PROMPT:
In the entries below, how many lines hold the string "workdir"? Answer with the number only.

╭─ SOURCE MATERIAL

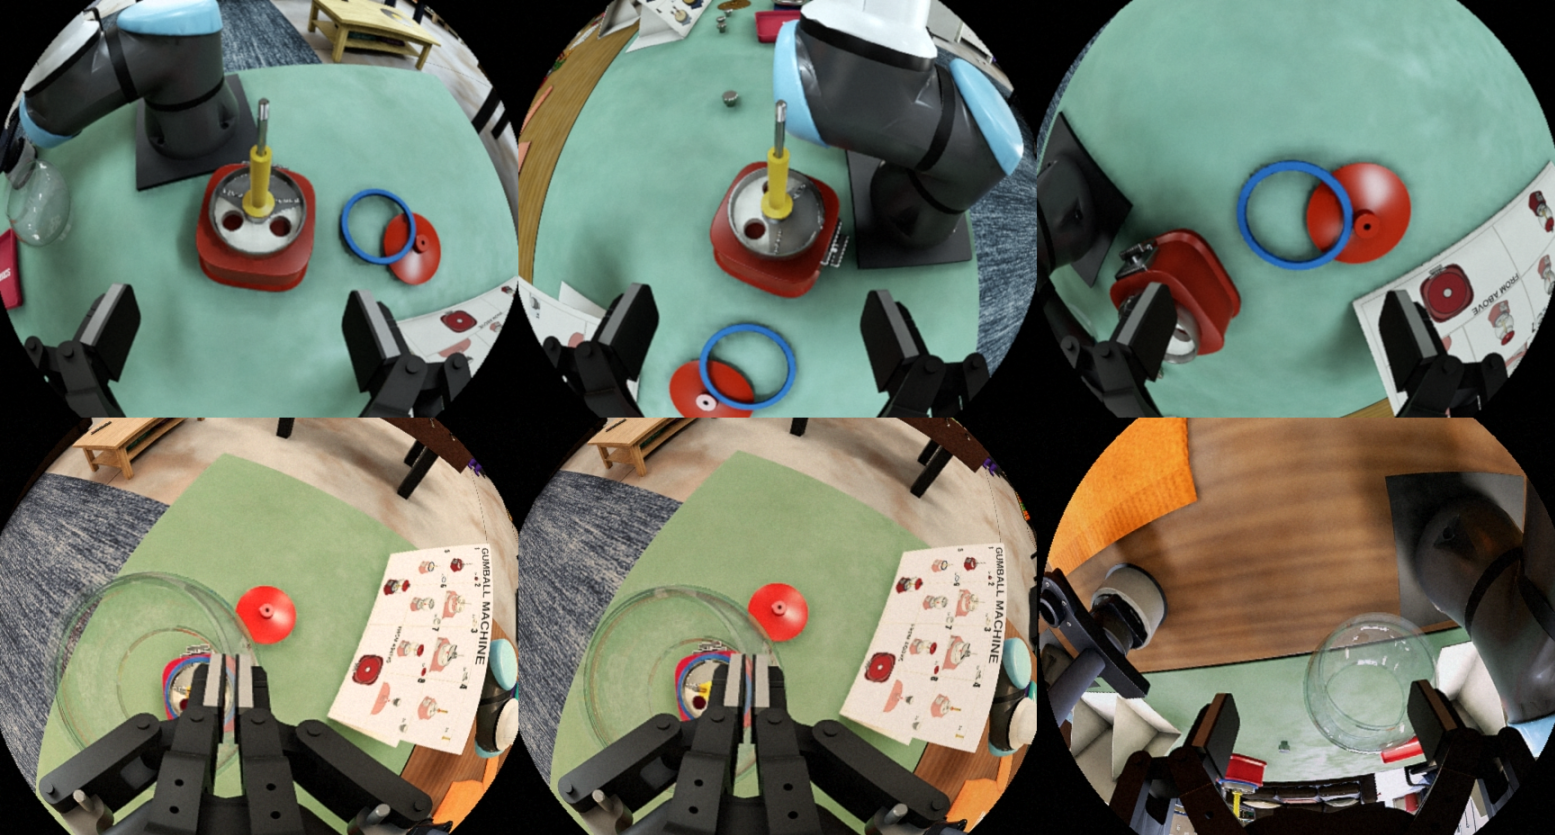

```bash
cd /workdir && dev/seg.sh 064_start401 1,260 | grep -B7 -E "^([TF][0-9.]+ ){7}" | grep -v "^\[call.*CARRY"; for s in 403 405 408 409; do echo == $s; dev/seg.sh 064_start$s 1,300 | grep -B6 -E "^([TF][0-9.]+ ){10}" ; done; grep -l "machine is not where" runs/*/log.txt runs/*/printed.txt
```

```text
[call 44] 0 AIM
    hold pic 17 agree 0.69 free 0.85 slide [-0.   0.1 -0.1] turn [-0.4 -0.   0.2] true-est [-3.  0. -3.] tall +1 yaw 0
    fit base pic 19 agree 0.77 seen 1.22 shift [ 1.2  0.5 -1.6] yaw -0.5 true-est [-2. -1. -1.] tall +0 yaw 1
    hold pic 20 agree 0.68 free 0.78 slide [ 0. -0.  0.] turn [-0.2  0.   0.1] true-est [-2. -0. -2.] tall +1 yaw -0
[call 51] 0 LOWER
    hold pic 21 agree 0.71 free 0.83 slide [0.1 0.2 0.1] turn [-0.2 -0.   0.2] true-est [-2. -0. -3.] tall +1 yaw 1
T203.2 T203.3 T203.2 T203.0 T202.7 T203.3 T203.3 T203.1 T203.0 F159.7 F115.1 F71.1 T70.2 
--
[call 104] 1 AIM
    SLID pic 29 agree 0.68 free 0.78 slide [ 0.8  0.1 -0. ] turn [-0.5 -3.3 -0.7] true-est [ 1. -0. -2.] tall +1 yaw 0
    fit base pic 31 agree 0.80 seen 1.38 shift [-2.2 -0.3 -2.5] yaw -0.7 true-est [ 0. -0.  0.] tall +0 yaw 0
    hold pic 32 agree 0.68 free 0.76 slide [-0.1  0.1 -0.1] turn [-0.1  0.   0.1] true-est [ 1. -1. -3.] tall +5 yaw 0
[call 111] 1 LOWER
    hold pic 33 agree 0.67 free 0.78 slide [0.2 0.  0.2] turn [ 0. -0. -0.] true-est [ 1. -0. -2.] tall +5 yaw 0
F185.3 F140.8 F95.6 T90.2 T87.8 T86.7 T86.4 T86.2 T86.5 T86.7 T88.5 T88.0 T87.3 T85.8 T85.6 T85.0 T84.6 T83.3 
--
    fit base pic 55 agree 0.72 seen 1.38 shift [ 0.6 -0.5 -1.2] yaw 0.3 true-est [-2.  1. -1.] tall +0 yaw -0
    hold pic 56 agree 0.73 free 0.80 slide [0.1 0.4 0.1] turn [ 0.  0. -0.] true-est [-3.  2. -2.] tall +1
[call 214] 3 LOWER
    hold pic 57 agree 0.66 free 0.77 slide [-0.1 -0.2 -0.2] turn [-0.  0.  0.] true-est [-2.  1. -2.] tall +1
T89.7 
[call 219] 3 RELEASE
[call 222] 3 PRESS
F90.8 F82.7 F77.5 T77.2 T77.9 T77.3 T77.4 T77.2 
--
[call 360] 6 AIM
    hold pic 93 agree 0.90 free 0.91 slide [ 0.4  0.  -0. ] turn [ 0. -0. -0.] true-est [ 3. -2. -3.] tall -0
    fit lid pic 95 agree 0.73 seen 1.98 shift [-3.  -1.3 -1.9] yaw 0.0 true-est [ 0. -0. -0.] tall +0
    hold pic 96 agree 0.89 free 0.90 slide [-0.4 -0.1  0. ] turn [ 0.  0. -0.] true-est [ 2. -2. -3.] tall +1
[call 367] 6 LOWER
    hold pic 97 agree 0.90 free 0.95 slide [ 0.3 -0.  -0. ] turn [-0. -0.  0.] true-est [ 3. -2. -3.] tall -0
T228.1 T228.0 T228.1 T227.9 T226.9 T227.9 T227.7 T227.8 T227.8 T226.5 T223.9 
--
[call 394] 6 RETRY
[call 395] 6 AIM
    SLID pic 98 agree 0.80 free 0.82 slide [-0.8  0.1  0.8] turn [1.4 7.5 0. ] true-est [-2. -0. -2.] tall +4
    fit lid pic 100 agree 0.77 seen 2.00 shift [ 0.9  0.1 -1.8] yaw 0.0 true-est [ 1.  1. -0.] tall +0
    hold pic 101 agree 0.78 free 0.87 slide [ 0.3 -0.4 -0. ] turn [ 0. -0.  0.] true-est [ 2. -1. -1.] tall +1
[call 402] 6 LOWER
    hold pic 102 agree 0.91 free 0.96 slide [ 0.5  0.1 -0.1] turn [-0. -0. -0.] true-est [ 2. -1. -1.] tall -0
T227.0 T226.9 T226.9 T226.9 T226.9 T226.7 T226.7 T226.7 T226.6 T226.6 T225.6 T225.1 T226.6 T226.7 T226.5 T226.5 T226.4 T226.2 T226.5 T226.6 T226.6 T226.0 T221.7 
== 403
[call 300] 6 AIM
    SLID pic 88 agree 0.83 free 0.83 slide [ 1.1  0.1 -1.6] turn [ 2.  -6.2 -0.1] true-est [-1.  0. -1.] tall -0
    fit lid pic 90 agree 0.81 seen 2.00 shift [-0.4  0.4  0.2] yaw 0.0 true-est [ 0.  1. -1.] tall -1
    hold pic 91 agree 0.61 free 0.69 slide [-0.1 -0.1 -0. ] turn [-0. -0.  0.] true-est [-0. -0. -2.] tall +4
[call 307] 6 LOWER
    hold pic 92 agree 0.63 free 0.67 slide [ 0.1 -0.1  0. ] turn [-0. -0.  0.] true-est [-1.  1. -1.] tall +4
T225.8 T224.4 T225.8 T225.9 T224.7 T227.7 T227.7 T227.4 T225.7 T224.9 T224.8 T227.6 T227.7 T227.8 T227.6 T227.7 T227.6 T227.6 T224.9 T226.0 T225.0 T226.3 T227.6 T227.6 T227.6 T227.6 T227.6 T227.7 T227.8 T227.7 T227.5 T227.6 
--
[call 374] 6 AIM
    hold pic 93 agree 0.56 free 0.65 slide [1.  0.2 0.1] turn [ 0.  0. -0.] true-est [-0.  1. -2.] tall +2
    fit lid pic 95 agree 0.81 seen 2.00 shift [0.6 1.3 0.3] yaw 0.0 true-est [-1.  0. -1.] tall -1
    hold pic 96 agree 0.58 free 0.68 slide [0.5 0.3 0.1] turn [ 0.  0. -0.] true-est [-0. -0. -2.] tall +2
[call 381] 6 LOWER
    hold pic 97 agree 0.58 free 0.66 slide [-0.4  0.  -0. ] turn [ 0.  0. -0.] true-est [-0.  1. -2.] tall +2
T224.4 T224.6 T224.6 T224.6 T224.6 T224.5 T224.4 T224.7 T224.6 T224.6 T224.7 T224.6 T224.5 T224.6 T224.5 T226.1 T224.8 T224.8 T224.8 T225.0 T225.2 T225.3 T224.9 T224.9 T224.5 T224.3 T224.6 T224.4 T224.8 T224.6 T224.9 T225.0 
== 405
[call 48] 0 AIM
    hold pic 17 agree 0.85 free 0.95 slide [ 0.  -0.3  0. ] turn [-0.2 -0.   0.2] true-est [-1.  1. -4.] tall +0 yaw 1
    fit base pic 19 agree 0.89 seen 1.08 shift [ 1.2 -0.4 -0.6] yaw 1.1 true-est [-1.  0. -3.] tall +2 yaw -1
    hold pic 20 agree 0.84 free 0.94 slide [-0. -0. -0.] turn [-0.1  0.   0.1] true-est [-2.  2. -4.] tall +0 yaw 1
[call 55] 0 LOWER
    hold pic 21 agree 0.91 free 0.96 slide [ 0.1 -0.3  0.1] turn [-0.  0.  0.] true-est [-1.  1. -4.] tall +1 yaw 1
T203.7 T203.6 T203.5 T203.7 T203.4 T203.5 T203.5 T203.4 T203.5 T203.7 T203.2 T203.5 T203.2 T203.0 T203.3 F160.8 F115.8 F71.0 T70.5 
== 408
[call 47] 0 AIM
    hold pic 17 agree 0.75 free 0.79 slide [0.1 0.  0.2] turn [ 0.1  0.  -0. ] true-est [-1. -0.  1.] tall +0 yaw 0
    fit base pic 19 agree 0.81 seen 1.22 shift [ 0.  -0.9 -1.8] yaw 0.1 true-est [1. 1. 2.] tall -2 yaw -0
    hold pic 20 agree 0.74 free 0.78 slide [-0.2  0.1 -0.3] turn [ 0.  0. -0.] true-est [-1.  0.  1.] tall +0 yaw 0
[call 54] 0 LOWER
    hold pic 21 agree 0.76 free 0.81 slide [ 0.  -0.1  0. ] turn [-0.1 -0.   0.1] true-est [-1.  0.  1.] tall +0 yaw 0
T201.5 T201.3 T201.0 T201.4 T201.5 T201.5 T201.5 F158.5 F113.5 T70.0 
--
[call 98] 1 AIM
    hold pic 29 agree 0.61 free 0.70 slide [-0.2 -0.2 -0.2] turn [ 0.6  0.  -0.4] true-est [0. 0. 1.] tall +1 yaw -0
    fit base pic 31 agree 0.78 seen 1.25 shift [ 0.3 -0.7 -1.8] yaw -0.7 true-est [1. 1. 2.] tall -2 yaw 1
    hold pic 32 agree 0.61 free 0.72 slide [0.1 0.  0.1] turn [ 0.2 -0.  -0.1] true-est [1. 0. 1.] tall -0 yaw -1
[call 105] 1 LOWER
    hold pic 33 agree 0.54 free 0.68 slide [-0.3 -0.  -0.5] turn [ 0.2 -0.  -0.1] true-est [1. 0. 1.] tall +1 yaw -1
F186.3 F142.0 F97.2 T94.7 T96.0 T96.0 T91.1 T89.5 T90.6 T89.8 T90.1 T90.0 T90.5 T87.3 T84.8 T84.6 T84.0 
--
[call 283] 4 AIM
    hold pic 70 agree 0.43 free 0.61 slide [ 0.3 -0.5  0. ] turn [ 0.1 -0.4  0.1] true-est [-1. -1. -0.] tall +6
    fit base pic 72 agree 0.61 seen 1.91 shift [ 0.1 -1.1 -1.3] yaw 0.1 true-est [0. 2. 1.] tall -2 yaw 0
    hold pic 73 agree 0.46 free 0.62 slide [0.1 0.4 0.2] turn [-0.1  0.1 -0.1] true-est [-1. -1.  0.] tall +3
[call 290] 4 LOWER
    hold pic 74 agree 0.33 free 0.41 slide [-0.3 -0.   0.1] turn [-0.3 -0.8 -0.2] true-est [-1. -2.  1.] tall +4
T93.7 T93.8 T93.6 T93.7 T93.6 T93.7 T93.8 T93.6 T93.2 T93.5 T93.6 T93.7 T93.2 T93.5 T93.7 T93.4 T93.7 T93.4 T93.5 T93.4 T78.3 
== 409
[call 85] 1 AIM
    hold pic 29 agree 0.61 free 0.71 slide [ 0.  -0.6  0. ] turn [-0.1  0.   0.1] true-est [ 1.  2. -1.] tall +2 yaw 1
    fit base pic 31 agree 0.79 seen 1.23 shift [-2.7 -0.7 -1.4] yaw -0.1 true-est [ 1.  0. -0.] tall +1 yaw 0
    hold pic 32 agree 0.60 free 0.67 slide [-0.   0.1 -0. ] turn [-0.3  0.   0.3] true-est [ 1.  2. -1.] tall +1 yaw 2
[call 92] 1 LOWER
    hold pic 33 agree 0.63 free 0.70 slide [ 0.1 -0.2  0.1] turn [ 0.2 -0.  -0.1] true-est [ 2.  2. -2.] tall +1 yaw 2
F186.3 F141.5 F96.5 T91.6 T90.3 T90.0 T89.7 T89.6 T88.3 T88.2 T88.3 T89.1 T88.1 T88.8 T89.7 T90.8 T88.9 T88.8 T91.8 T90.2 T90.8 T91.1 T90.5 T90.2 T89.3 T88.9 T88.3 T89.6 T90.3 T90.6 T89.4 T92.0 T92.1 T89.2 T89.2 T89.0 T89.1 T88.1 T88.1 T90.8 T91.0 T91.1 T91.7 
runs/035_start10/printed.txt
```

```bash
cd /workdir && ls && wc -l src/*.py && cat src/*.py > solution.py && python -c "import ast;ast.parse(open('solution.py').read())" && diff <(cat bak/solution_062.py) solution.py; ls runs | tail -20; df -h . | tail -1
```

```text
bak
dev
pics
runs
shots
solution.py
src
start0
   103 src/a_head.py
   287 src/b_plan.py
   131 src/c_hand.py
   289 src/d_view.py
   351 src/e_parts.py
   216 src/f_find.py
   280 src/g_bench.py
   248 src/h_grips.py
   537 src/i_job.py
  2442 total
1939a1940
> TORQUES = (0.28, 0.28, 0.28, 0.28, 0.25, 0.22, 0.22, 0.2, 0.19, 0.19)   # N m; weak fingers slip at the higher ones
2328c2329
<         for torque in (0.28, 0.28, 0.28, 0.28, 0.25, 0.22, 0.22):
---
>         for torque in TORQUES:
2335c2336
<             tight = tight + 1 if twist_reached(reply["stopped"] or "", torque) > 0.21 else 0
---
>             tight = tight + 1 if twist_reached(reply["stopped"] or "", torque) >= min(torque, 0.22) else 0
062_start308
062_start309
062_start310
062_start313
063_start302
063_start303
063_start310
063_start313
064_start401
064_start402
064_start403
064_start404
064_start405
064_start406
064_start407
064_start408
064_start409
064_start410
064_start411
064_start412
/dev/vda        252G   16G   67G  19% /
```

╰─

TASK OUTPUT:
2